チベットNOW@ルンタ
ダラムサラ通信 by 中原一博
2012年3月5日
マチュで女子中学生が焼身抗議 その場で死亡
マチュ県チベット族中学
4日付RFA英語版http://p.tl/u3hk/チベット版/中国語版によれば、
3月3日(チベット版のみ4日とする)現地時間午後3時頃、アムド、マチュ(甘粛省甘南チベット族自治州瑪曲県瑪曲)の街中にある野菜市場の中で(མདོ་སྨད་རྨ་ཆུ་རྫོང་རྨ་ཆུ་ལམ་སྔོ་ཚལ་ཚོང་ར་)マチュチベット族(瑪曲蔵族)中学校の1人のチベット人女子生徒(རྨ་ཆུ་རྫོང་བོད་རིགས་སློབ་འབྲིང་གི་སློབ་མ་)が焼身抗議を行い、その場で死亡した。

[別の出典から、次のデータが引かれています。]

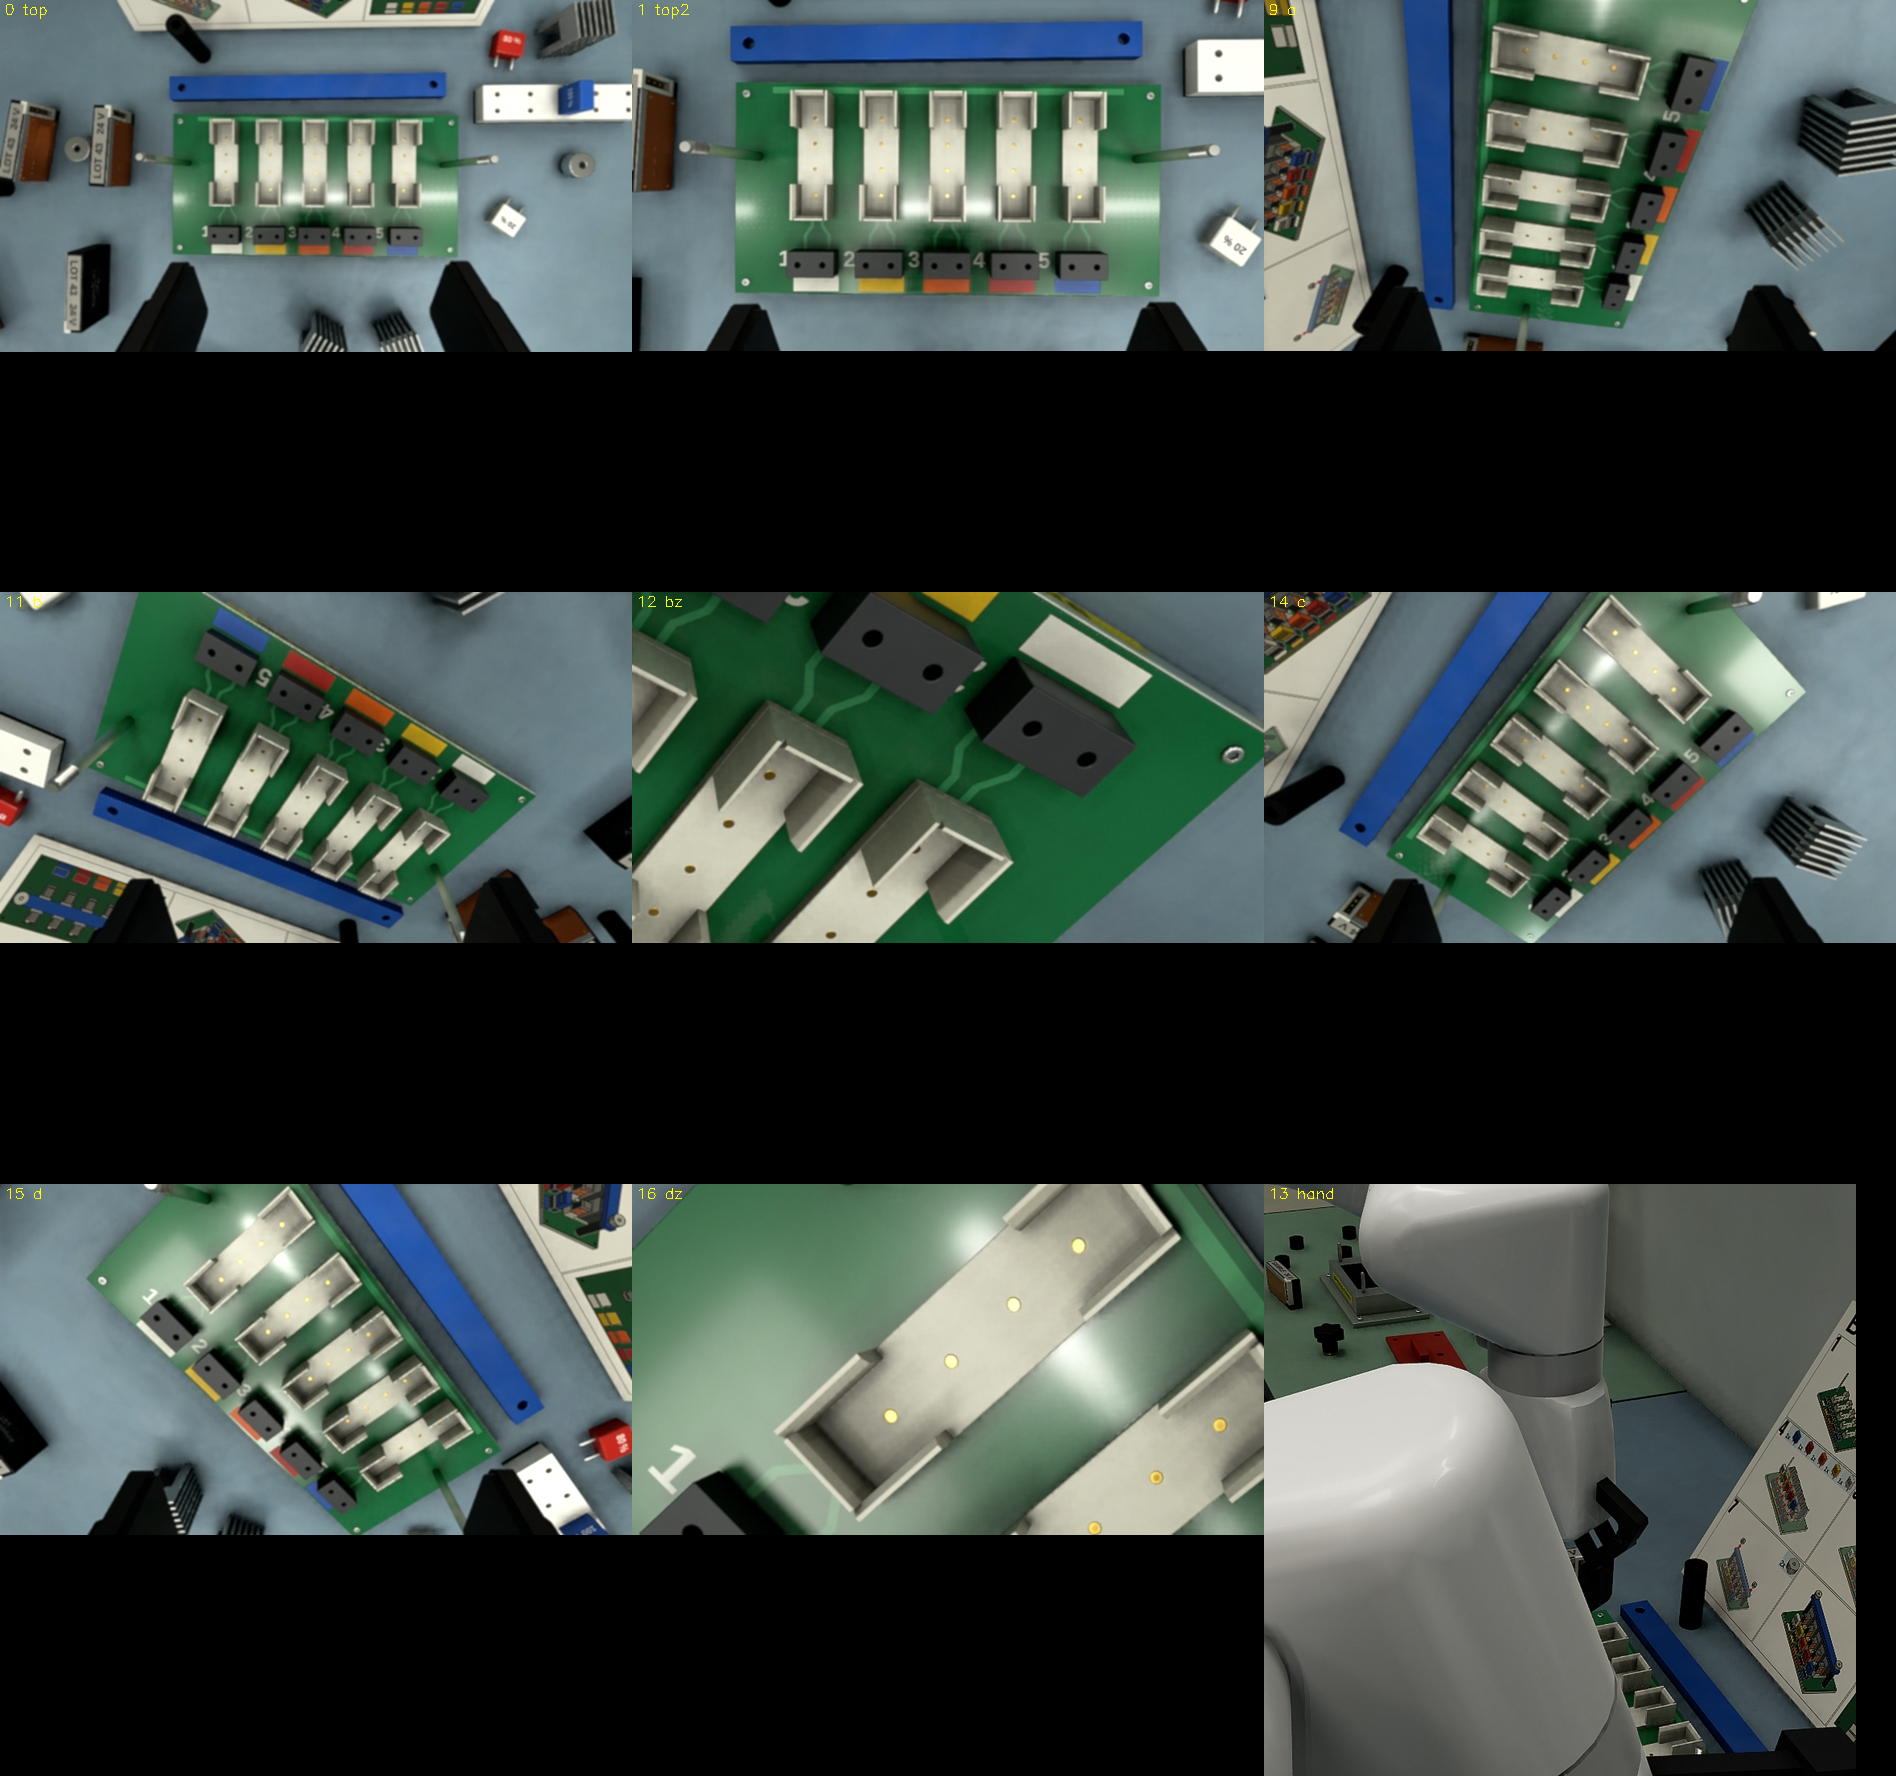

「市場で野菜を売る中国人たちは炎に包まれ燃えるその少女に向かって石を投げた」と目撃者は語る。
「これを見たチベット人たちは怒り、中国人との間で衝突が起こりそうになった」と続ける。
少女の遺体は当局に持ち去られたという。
追記(インド時間正午):彼女の名前と年齢が判明した。名前はツェリン・キ、年齢は19歳。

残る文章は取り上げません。